Thursday, September 13, 2012

Obama’s Tax-Hike Con

The Obama campaign says that Mitt Romney plans to raise taxes on the middle class and cites a study from the Tax Policy Center as evidence. Given that the only sets of eyes that have seen the Romney tax plan in detail reside in the skulls of Mitt Romney and his closest advisers — if indeed Romney has finalized his thinking on the issue, which he probably hasn’t — such analysis is at best speculative. That fact is clear at least to the gentlemen at the Tax Policy Center, who have written that if Romney’s final plan does indeed, as he has suggested, eliminate preferential tax treatment on some specific investments — namely interest accrued on life-insurance policies and municipal bonds, both tax-free under current law — then, in the authors’ own words, “an increase in the tax burden on lower and middle income individuals is not required in order to make the overall plan revenue neutral.” The Obama campaign is attributing to the TPC study a certainty that its authors do not share, an act of dishonesty.
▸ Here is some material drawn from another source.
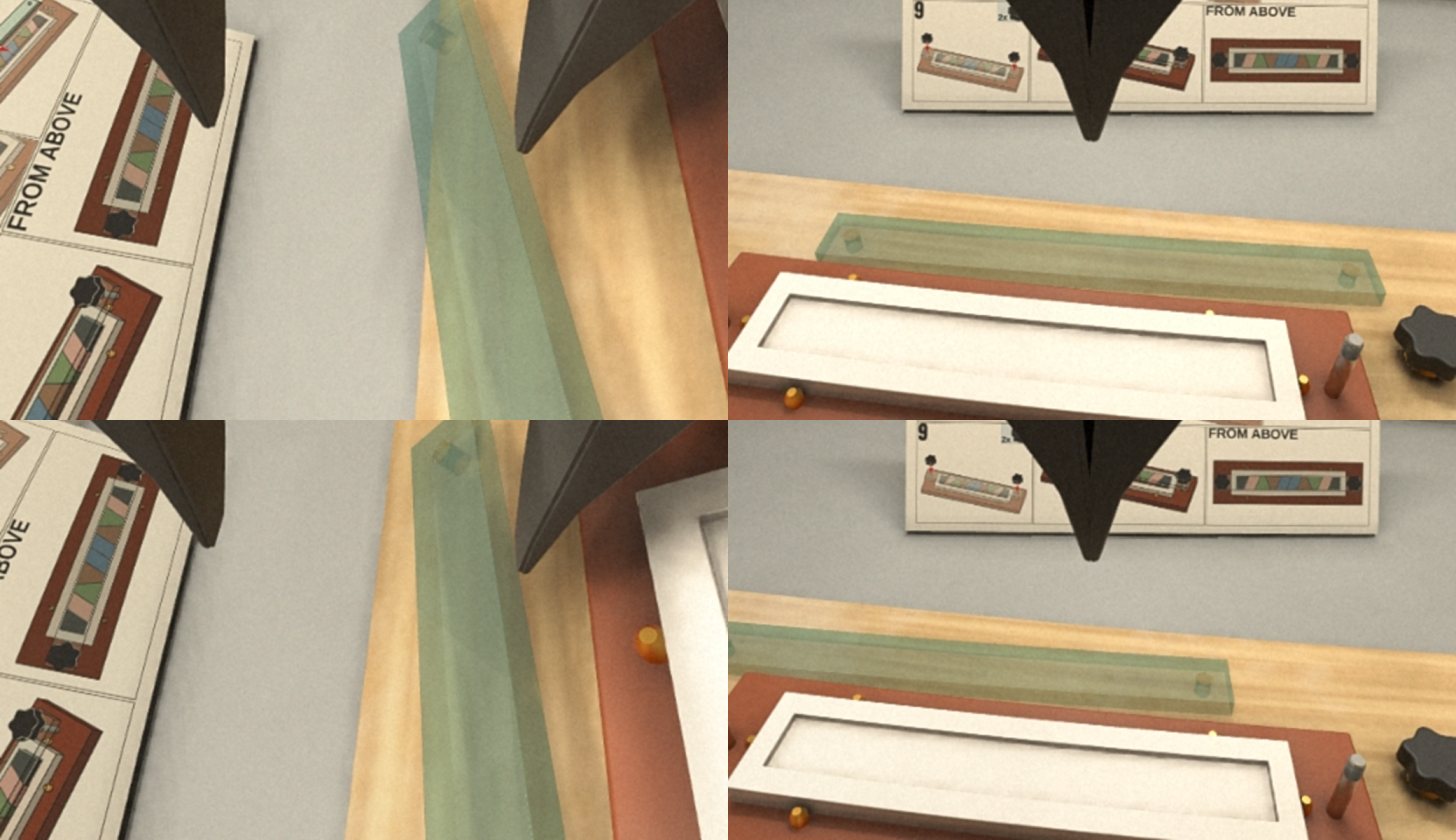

Which is to say, the Obama campaign has added an imaginary tax-hike plan to the fictitious war on women. By November, we fully expect them to be all over the airwaves denouncing Mitt Romney’s plan to exile the Easter bunny to Guantanamo Bay. Romney is a nuts-and-bolts details man, and he is also prudent. He has laid out his tax plan in very broad strokes communicating his guiding principles, which are to make the tax code flatter and simpler. To that end, he proposes lowering all tax rates by 20 percent and offsetting the forgone revenue by eliminating certain tax breaks for high-income taxpayers, and lowering and reforming business taxes. The TPC study argues that there are not sufficient revenues to be had from eliminating those tax breaks to make up for the rate reductions, leaving an annual gap of some $86 billion. The Obama campaign picked up that $86 billion and simply pretended that the Romney tax plan would make up the difference with higher taxes on the middle class — a proposal Romney has specifically and repeatedly rejected.